We now have on our border a country that will shortly rise to the status of a major power, perhaps even a superpower. Unlike in the past, however, this country has a federal structure, is firmly democratic, inimical to militaristic matters and moreover integrated into the European Community and NATO.

Yet the rushed nature of German Unity must give us pause. It is not a unification, but an appropriation of the GDR by the FRG, which can for instance be seen in the fact that, starting tomorrow, West German officials, judges, economic leaders, etc. will “invade” this country and replace GDR people. “The Price of Unity is a New Foreign Rule”, as historian Jörg Fisch13 appropriately titled his article, which is well worth reading, in the Weltwoche of 20 September 1990.

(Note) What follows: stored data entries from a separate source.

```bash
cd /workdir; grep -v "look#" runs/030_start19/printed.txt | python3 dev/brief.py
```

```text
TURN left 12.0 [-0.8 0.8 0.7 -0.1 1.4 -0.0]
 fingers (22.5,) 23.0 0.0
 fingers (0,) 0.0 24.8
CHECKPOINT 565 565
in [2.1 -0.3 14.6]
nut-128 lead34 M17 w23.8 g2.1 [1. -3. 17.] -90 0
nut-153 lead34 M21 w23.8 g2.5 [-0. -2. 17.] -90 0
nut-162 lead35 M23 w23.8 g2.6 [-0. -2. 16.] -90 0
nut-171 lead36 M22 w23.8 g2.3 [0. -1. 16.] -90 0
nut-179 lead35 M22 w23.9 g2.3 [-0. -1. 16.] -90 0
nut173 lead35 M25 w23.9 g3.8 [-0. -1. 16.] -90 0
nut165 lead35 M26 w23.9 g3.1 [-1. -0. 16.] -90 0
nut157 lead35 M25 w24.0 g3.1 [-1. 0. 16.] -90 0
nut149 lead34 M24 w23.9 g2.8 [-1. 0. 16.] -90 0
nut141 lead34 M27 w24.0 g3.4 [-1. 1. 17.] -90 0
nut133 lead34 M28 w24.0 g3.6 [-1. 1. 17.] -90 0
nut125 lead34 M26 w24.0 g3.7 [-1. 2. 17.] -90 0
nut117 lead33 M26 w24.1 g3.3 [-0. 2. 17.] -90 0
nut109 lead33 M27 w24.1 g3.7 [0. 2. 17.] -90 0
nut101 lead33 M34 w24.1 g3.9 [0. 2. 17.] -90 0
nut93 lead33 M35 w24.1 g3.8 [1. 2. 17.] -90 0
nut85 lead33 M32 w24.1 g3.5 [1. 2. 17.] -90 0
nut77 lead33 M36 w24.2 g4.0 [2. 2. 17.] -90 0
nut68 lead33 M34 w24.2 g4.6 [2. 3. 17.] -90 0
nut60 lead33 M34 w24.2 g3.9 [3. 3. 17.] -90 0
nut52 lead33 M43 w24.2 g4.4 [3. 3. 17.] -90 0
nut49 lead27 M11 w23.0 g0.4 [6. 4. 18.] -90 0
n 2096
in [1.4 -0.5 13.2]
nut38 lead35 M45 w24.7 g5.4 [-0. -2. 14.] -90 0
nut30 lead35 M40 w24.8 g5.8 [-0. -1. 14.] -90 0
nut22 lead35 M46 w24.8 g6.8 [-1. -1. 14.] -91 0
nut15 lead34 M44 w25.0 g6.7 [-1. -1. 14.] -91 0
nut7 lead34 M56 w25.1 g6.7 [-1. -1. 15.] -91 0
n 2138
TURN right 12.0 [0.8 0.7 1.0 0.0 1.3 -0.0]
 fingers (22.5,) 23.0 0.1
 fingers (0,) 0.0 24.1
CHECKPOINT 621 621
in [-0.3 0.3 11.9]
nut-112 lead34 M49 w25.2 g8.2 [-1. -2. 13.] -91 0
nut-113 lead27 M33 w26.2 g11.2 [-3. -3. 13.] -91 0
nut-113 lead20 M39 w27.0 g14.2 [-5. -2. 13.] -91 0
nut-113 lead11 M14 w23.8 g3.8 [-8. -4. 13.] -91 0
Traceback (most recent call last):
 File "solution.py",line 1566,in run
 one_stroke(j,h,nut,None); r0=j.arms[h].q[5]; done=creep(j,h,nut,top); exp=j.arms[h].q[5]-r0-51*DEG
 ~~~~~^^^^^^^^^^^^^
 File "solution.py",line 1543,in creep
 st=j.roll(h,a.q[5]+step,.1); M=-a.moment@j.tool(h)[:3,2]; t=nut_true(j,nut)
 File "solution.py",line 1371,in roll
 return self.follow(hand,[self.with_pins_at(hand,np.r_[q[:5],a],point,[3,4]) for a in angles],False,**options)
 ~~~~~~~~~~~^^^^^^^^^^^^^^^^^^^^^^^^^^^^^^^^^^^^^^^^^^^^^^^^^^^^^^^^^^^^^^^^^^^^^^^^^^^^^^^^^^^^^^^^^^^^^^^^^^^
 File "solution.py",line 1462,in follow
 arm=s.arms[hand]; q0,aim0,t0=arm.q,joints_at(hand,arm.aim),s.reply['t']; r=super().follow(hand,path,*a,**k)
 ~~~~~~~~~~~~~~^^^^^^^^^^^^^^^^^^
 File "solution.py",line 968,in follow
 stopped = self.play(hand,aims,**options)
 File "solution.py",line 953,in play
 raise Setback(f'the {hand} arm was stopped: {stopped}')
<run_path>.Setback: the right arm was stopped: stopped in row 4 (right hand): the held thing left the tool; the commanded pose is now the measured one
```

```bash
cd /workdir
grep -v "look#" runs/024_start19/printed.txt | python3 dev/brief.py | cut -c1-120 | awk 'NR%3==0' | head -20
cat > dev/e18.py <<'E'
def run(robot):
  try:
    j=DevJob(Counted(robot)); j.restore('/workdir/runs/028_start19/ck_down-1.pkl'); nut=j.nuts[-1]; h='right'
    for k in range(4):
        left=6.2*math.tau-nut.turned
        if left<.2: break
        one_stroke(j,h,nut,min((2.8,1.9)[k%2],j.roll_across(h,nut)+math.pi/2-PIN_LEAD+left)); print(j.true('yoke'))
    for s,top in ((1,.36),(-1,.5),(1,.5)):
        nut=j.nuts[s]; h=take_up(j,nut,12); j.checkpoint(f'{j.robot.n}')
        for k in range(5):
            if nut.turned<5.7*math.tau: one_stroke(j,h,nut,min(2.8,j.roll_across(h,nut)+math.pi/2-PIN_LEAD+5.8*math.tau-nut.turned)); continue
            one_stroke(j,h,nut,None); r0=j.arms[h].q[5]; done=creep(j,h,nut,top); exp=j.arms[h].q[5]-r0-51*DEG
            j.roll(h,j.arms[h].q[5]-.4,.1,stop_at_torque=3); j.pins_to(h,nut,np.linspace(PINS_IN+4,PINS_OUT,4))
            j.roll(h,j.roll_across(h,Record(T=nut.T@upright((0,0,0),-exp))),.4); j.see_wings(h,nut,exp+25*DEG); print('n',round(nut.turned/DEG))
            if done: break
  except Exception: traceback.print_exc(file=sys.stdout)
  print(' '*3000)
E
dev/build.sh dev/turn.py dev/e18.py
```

Will the new state be able to become a native country, even a home, to all Germans? Will the East Germans be able to identify with it, or will they once again merely come to terms with it, as many of them did for so long with the “socialist home country GDR”? Can a mezzogiornalisation of East Germany, and a radicalisation that would almost necessarily follow from it, be avoided? All of these are questions that can only be answered in the years to come.

1
Political report No. 16 (translated from German): Swiss Federal Archives CH-BAR#E2010-02A# 1996/400#16* (A.21.31). Copies to be given to Klaus Jacobi, dodis.ch/P19511, Franz Blankart, dodis.ch/P22246, and Silvio Arioli, dodis.ch/P24523. Copies directly to the Swiss Embassy in Bonn and the Swiss Consulate general in West Berlin; also published in: Die DDR aus Sicht schweizerischer Diplomaten. Politische Berichte aus Ost-Berlin 1982–1990, ed. by Bernd Haunfelder, Münster 2017, doc. 93.
2
Franz Birrer (*1932), dodis.ch/P16179, Swiss Ambassador in East Berlin 1.10.1987–18.12.1990.
3
Erich Honecker (1912–1994), dodis.ch/P46563, General Secretary of the SED and chairman of the GDR State Council 29.10.1976–18.10.1989.
4
Heiner Carow (1929–1997), dodis.ch/P54831, GDR film maker.
5
Erich Honecker.
6
Mikhail Gorbachev (*1931), dodis.ch/P31707, General Secretary of the Communist Party of the Soviet Union 11.3.1985–24.8.1991, Chairman of the Supreme Soviet of the Soviet Union 25.5.1989–15.3.1990 and President of the Soviet Union 15.3.1990–25.12.1991.
7
Willi Stoph (1914–1999), dodis.ch/P15220, Chairman of the GDR Council of Ministers 21.9.1964–3.10.1973 and 29.10.1976–13.11.1989.
8
Gregor Gysi(*1948), dodis.ch/P54811, GDR lawyer and Leader of the PDS, 1989–1993.
9
Helmut Kohl (1930–2017), dodis.ch/P31852, Chancellor of the FRG 1.10.1982–27.10.1998.
10
Richard von Weizsäcker (1920–2015), dodis.ch/P5944, President of the FRG, 1.7.1984–30.6.1994.
11
Lothar de Maizière (*1940), dodis.ch/P54809, GDR Prime Minister 12.4–2.10.1990.
12
Hans-Peter Schneider (*1937), dodis.ch/P54833, FRG constitutional lawyer.
13
Jörg Fisch (*1947), dodis.ch/P22386, Swiss historian.